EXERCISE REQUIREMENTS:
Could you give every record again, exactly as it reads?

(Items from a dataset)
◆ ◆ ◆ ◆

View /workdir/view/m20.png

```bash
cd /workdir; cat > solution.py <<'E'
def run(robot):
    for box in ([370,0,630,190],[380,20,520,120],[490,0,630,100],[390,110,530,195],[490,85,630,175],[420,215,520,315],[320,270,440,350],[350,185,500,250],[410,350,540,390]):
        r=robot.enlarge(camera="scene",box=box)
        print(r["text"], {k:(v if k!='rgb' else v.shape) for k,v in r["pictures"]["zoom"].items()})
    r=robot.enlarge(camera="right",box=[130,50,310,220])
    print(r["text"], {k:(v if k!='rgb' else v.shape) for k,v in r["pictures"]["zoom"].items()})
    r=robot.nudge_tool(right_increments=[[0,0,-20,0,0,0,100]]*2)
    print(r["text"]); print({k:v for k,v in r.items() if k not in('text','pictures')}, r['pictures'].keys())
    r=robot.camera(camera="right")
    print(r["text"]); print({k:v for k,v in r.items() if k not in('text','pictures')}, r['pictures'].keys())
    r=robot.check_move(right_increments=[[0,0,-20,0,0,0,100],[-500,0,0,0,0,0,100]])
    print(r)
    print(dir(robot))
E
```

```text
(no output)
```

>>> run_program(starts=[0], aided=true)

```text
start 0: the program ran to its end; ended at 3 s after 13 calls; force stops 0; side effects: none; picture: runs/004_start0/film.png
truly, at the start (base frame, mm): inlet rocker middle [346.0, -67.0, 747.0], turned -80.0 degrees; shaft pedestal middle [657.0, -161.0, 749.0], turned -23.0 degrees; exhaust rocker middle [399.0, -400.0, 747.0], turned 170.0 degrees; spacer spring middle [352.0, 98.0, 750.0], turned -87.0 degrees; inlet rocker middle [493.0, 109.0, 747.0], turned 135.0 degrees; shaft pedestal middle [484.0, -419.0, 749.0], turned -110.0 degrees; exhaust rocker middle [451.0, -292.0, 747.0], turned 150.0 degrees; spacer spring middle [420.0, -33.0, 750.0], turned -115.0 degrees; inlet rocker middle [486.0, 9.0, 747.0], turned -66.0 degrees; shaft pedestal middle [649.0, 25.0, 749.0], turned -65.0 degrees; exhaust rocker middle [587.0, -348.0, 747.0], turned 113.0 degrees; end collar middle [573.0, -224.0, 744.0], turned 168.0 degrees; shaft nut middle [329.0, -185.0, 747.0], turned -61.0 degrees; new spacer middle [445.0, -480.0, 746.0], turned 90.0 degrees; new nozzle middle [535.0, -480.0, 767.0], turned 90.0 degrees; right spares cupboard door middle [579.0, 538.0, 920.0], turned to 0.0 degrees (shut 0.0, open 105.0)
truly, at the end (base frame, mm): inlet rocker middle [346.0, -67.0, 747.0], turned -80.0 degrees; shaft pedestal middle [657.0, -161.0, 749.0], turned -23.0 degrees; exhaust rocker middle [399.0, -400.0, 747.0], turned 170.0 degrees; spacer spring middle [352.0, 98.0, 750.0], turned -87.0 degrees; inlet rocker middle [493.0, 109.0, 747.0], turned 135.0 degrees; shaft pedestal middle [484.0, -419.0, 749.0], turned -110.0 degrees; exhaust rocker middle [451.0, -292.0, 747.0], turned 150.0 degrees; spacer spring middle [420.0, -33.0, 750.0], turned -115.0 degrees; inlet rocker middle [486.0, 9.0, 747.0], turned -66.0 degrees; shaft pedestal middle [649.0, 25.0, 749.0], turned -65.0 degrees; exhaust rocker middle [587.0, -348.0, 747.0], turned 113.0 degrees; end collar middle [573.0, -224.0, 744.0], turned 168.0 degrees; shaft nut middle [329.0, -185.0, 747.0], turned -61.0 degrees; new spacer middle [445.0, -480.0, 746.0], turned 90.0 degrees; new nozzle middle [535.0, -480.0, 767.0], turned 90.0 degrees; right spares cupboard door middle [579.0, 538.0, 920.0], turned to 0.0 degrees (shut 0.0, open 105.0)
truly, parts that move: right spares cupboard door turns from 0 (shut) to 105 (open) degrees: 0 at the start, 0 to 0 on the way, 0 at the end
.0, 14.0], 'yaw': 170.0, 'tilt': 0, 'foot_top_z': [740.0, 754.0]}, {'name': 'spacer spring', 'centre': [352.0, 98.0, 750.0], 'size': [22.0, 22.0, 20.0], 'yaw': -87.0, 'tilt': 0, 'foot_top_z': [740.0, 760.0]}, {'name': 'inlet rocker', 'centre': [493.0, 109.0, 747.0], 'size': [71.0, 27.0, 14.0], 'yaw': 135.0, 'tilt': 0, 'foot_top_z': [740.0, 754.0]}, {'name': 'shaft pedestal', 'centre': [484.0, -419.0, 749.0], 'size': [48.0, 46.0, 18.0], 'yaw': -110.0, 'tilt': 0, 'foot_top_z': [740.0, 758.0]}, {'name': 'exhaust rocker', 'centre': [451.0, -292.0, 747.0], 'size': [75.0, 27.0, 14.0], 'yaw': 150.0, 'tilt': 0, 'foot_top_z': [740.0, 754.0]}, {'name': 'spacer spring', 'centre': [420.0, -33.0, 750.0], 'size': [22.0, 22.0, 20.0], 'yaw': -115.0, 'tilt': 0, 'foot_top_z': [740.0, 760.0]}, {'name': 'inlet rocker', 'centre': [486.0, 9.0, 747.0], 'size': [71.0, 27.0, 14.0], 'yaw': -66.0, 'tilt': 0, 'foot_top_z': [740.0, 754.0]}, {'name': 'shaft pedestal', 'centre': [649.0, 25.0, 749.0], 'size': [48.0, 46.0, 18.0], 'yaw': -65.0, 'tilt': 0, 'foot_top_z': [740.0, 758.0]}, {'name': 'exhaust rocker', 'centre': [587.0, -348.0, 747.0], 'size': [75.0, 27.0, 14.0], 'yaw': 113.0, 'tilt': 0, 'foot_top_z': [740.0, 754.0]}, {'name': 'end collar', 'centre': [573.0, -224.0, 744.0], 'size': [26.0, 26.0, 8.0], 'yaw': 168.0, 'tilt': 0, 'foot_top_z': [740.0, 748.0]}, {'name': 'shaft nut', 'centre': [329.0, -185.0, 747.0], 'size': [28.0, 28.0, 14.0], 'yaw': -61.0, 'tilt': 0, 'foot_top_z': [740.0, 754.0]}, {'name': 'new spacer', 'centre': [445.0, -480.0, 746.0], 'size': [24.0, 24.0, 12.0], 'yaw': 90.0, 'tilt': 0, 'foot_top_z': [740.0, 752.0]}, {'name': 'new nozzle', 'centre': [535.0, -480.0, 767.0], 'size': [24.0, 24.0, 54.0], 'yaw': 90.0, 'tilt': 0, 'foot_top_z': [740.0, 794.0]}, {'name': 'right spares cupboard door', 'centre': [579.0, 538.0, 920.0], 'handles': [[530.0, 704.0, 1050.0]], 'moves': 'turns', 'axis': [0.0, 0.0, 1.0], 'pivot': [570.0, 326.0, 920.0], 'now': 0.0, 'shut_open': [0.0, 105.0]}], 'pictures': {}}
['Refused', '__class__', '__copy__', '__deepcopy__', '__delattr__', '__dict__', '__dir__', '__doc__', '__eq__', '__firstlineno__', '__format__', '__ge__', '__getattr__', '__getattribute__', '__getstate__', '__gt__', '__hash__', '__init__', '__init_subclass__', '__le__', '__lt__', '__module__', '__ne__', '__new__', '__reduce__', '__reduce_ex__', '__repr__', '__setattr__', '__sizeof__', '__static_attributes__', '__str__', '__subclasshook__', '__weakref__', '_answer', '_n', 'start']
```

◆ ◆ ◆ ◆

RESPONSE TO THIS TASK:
View /workdir/view/m20.png

```bash
cd /workdir; cat > solution.py <<'E'
def run(robot):
    for box in ([370,0,630,190],[380,20,520,120],[490,0,630,100],[390,110,530,195],[490,85,630,175],[420,215,520,315],[320,270,440,350],[350,185,500,250],[410,350,540,390]):
        r=robot.enlarge(camera="scene",box=box)
        print(r["text"], {k:(v if k!='rgb' else v.shape) for k,v in r["pictures"]["zoom"].items()})
    r=robot.enlarge(camera="right",box=[130,50,310,220])
    print(r["text"], {k:(v if k!='rgb' else v.shape) for k,v in r["pictures"]["zoom"].items()})
    r=robot.nudge_tool(right_increments=[[0,0,-20,0,0,0,100]]*2)
    print(r["text"]); print({k:v for k,v in r.items() if k not in('text','pictures')}, r['pictures'].keys())
    r=robot.camera(camera="right")
    print(r["text"]); print({k:v for k,v in r.items() if k not in('text','pictures')}, r['pictures'].keys())
    r=robot.check_move(right_increments=[[0,0,-20,0,0,0,100],[-500,0,0,0,0,0,100]])
    print(r)
    print(dir(robot))
E
```

```text
(no output)
```

>>> run_program(starts=[0], aided=true)

```text
start 0: the program ran to its end; ended at 3 s after 13 calls; force stops 0; side effects: none; picture: runs/004_start0/film.png
truly, at the start (base frame, mm): inlet rocker middle [346.0, -67.0, 747.0], turned -80.0 degrees; shaft pedestal middle [657.0, -161.0, 749.0], turned -23.0 degrees; exhaust rocker middle [399.0, -400.0, 747.0], turned 170.0 degrees; spacer spring middle [352.0, 98.0, 750.0], turned -87.0 degrees; inlet rocker middle [493.0, 109.0, 747.0], turned 135.0 degrees; shaft pedestal middle [484.0, -419.0, 749.0], turned -110.0 degrees; exhaust rocker middle [451.0, -292.0, 747.0], turned 150.0 degrees; spacer spring middle [420.0, -33.0, 750.0], turned -115.0 degrees; inlet rocker middle [486.0, 9.0, 747.0], turned -66.0 degrees; shaft pedestal middle [649.0, 25.0, 749.0], turned -65.0 degrees; exhaust rocker middle [587.0, -348.0, 747.0], turned 113.0 degrees; end collar middle [573.0, -224.0, 744.0], turned 168.0 degrees; shaft nut middle [329.0, -185.0, 747.0], turned -61.0 degrees; new spacer middle [445.0, -480.0, 746.0], turned 90.0 degrees; new nozzle middle [535.0, -480.0, 767.0], turned 90.0 degrees; right spares cupboard door middle [579.0, 538.0, 920.0], turned to 0.0 degrees (shut 0.0, open 105.0)
truly, at the end (base frame, mm): inlet rocker middle [346.0, -67.0, 747.0], turned -80.0 degrees; shaft pedestal middle [657.0, -161.0, 749.0], turned -23.0 degrees; exhaust rocker middle [399.0, -400.0, 747.0], turned 170.0 degrees; spacer spring middle [352.0, 98.0, 750.0], turned -87.0 degrees; inlet rocker middle [493.0, 109.0, 747.0], turned 135.0 degrees; shaft pedestal middle [484.0, -419.0, 749.0], turned -110.0 degrees; exhaust rocker middle [451.0, -292.0, 747.0], turned 150.0 degrees; spacer spring middle [420.0, -33.0, 750.0], turned -115.0 degrees; inlet rocker middle [486.0, 9.0, 747.0], turned -66.0 degrees; shaft pedestal middle [649.0, 25.0, 749.0], turned -65.0 degrees; exhaust rocker middle [587.0, -348.0, 747.0], turned 113.0 degrees; end collar middle [573.0, -224.0, 744.0], turned 168.0 degrees; shaft nut middle [329.0, -185.0, 747.0], turned -61.0 degrees; new spacer middle [445.0, -480.0, 746.0], turned 90.0 degrees; new nozzle middle [535.0, -480.0, 767.0], turned 90.0 degrees; right spares cupboard door middle [579.0, 538.0, 920.0], turned to 0.0 degrees (shut 0.0, open 105.0)
truly, parts that move: right spares cupboard door turns from 0 (shut) to 105 (open) degrees: 0 at the start, 0 to 0 on the way, 0 at the end
.0, 14.0], 'yaw': 170.0, 'tilt': 0, 'foot_top_z': [740.0, 754.0]}, {'name': 'spacer spring', 'centre': [352.0, 98.0, 750.0], 'size': [22.0, 22.0, 20.0], 'yaw': -87.0, 'tilt': 0, 'foot_top_z': [740.0, 760.0]}, {'name': 'inlet rocker', 'centre': [493.0, 109.0, 747.0], 'size': [71.0, 27.0, 14.0], 'yaw': 135.0, 'tilt': 0, 'foot_top_z': [740.0, 754.0]}, {'name': 'shaft pedestal', 'centre': [484.0, -419.0, 749.0], 'size': [48.0, 46.0, 18.0], 'yaw': -110.0, 'tilt': 0, 'foot_top_z': [740.0, 758.0]}, {'name': 'exhaust rocker', 'centre': [451.0, -292.0, 747.0], 'size': [75.0, 27.0, 14.0], 'yaw': 150.0, 'tilt': 0, 'foot_top_z': [740.0, 754.0]}, {'name': 'spacer spring', 'centre': [420.0, -33.0, 750.0], 'size': [22.0, 22.0, 20.0], 'yaw': -115.0, 'tilt': 0, 'foot_top_z': [740.0, 760.0]}, {'name': 'inlet rocker', 'centre': [486.0, 9.0, 747.0], 'size': [71.0, 27.0, 14.0], 'yaw': -66.0, 'tilt': 0, 'foot_top_z': [740.0, 754.0]}, {'name': 'shaft pedestal', 'centre': [649.0, 25.0, 749.0], 'size': [48.0, 46.0, 18.0], 'yaw': -65.0, 'tilt': 0, 'foot_top_z': [740.0, 758.0]}, {'name': 'exhaust rocker', 'centre': [587.0, -348.0, 747.0], 'size': [75.0, 27.0, 14.0], 'yaw': 113.0, 'tilt': 0, 'foot_top_z': [740.0, 754.0]}, {'name': 'end collar', 'centre': [573.0, -224.0, 744.0], 'size': [26.0, 26.0, 8.0], 'yaw': 168.0, 'tilt': 0, 'foot_top_z': [740.0, 748.0]}, {'name': 'shaft nut', 'centre': [329.0, -185.0, 747.0], 'size': [28.0, 28.0, 14.0], 'yaw': -61.0, 'tilt': 0, 'foot_top_z': [740.0, 754.0]}, {'name': 'new spacer', 'centre': [445.0, -480.0, 746.0], 'size': [24.0, 24.0, 12.0], 'yaw': 90.0, 'tilt': 0, 'foot_top_z': [740.0, 752.0]}, {'name': 'new nozzle', 'centre': [535.0, -480.0, 767.0], 'size': [24.0, 24.0, 54.0], 'yaw': 90.0, 'tilt': 0, 'foot_top_z': [740.0, 794.0]}, {'name': 'right spares cupboard door', 'centre': [579.0, 538.0, 920.0], 'handles': [[530.0, 704.0, 1050.0]], 'moves': 'turns', 'axis': [0.0, 0.0, 1.0], 'pivot': [570.0, 326.0, 920.0], 'now': 0.0, 'shut_open': [0.0, 105.0]}], 'pictures': {}}
['Refused', '__class__', '__copy__', '__deepcopy__', '__delattr__', '__dict__', '__dir__', '__doc__', '__eq__', '__firstlineno__', '__format__', '__ge__', '__getattr__', '__getattribute__', '__getstate__', '__gt__', '__hash__', '__init__', '__init_subclass__', '__le__', '__lt__', '__module__', '__ne__', '__new__', '__reduce__', '__reduce_ex__', '__repr__', '__setattr__', '__sizeof__', '__static_attributes__', '__str__', '__subclasshook__', '__weakref__', '_answer', '_n', 'start']
```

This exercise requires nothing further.